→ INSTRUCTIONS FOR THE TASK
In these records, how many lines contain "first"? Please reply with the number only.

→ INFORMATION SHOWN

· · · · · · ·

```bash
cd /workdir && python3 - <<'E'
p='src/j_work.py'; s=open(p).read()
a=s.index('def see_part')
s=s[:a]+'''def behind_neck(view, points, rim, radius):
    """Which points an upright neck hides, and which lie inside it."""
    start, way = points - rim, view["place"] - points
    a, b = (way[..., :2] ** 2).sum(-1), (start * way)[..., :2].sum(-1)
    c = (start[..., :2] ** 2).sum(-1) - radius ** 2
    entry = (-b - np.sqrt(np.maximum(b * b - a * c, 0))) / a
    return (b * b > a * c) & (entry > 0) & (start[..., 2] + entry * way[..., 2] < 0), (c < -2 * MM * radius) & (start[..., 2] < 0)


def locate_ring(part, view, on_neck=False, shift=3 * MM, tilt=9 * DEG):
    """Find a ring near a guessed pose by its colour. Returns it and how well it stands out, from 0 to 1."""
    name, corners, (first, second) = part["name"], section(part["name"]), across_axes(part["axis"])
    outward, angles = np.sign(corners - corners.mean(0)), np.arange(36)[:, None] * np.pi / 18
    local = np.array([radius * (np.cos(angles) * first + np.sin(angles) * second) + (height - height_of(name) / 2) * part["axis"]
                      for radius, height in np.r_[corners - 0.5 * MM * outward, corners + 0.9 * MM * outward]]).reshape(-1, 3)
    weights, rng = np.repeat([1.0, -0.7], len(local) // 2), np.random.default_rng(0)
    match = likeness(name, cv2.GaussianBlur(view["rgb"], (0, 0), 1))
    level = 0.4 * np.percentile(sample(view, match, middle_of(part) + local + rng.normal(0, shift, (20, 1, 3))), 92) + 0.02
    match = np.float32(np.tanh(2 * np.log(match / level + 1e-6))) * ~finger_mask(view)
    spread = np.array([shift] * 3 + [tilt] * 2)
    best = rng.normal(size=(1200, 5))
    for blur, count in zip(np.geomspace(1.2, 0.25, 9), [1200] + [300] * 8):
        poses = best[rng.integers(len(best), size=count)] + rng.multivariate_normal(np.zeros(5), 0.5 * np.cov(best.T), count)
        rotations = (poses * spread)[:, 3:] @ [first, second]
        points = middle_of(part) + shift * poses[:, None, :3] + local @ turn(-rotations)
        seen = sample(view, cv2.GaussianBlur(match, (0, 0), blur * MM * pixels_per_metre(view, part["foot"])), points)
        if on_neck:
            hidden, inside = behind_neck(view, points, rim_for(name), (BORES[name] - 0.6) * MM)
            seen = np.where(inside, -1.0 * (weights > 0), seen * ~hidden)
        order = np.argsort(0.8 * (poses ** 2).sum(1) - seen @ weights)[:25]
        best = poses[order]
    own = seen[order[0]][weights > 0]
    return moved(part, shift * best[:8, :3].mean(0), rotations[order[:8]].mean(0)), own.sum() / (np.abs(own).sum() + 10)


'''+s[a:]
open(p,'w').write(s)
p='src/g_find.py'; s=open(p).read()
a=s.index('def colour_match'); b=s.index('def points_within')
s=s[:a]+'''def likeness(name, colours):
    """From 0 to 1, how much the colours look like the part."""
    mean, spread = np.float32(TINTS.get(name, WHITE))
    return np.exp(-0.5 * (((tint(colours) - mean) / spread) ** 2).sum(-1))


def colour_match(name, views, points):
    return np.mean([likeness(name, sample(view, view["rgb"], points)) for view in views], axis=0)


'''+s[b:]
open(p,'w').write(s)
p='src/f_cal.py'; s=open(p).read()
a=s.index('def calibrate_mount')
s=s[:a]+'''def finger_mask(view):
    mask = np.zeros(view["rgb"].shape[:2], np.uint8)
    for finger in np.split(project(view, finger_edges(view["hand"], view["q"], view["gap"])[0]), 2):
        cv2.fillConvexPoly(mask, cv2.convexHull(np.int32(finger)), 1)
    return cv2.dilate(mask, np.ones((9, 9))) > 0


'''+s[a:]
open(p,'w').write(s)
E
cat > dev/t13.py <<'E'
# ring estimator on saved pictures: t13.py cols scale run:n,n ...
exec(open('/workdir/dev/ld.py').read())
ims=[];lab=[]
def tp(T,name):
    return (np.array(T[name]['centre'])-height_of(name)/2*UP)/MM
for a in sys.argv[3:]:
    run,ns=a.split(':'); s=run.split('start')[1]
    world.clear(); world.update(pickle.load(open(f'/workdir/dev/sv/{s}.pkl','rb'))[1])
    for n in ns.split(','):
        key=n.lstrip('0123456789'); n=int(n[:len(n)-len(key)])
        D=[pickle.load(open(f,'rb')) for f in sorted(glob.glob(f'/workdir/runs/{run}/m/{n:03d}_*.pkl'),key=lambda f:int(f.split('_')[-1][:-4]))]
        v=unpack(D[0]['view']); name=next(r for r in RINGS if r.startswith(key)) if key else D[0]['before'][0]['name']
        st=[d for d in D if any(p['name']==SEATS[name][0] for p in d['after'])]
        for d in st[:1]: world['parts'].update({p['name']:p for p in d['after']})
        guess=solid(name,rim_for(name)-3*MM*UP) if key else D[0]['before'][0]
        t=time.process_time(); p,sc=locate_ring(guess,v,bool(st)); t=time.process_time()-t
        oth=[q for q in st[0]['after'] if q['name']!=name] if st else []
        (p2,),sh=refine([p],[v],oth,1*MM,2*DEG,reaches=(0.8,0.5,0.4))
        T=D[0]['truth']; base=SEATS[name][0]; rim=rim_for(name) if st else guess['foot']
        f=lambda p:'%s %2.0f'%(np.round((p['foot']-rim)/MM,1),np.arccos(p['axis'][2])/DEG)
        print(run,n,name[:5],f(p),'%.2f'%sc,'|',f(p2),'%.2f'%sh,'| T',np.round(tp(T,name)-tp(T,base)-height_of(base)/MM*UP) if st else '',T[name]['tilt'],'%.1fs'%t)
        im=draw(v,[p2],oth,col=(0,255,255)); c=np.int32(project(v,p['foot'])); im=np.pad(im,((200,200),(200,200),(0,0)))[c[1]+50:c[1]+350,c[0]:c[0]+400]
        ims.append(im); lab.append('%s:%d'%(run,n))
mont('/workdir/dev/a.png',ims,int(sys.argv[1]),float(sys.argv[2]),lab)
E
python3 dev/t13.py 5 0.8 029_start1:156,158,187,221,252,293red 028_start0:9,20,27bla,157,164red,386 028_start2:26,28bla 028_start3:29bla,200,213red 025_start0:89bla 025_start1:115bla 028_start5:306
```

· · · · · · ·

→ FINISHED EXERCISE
3